Recycling and ecotoxicity of flax/PLA composites: Influence of seawater ageing

Type Article
Date 2023-10
Language English
Author(s) Davies PeterORCID1, Le Gall Maelenn1, Niu Z2, Catarino Ai2, de Witte Y2, 3, Everaert G2, Dhakal H4, Park C H5, Demeyer E6
Affiliation(s) 1 : IFREMER Centre Bretagne, Research and Technological Development Unit, 29280, Plouzané, France
2 : Flanders Marine Institute (VLIZ), Research Division, Jacobsenstraat 1, 8400, Oostende, Belgium
3 : Ghent University, Blue Growth Research Lab, Department of Animal Sciences and Aquatic Ecology, Coupure Links 653, geb.

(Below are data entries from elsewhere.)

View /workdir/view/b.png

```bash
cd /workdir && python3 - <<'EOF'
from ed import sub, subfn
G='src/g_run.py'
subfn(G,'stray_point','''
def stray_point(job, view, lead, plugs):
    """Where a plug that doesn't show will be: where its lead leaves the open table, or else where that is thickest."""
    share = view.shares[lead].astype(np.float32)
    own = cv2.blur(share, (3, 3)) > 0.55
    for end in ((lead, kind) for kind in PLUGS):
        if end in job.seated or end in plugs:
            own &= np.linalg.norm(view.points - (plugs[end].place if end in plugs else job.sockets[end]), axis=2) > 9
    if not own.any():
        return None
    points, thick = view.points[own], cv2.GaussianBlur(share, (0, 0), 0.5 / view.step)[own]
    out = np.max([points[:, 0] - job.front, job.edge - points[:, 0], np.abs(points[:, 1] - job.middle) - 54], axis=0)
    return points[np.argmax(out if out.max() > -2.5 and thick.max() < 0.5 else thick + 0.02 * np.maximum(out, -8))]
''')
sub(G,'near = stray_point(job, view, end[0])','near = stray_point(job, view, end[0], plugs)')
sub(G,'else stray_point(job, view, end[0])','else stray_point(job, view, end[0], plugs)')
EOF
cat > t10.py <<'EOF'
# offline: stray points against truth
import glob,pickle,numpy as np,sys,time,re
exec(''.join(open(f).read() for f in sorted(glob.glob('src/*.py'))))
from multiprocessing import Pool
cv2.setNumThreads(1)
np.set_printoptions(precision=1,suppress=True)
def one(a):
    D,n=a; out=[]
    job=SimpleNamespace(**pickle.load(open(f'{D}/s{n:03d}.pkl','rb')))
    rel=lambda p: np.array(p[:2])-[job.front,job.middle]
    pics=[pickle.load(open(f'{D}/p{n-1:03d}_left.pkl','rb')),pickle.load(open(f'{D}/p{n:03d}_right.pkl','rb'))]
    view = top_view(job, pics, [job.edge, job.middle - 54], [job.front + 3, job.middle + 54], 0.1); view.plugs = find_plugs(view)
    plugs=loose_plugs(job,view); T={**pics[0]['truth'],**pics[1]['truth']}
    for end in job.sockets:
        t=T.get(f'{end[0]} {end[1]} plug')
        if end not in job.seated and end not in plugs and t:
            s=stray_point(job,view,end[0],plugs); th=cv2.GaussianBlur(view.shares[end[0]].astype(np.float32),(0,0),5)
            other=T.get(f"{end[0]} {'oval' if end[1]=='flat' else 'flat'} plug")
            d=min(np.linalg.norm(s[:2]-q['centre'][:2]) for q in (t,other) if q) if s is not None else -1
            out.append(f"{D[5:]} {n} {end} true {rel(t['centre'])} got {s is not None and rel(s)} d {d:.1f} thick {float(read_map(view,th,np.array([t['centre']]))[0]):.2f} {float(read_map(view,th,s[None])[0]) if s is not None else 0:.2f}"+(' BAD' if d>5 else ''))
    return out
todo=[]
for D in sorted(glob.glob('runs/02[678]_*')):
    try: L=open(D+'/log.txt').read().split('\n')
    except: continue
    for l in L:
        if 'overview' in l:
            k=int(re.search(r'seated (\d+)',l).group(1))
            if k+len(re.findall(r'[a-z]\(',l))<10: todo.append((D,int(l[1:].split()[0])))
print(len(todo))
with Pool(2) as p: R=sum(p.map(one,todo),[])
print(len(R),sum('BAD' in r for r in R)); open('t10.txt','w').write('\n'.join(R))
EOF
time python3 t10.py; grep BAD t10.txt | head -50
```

F, 9000, Ghent, Belgium
4 : School of Mechanical and Design Engineering, University of Portsmouth, PO1, 3DJ, UK
5 : Center of Materials and Processes, IMT Nord Europe, Institut Mines Télécom, Université de Lille, 59000, Lille, France
6 : CENTEXBEL – VKC, Etienne Sabbelaan 49, BE 8500, Kortrijk, Belgium
Source Composites Part C: Open Access (2666-6820) (Elsevier BV), 2023-10 , Vol. 12 , P. 100379 (10p.)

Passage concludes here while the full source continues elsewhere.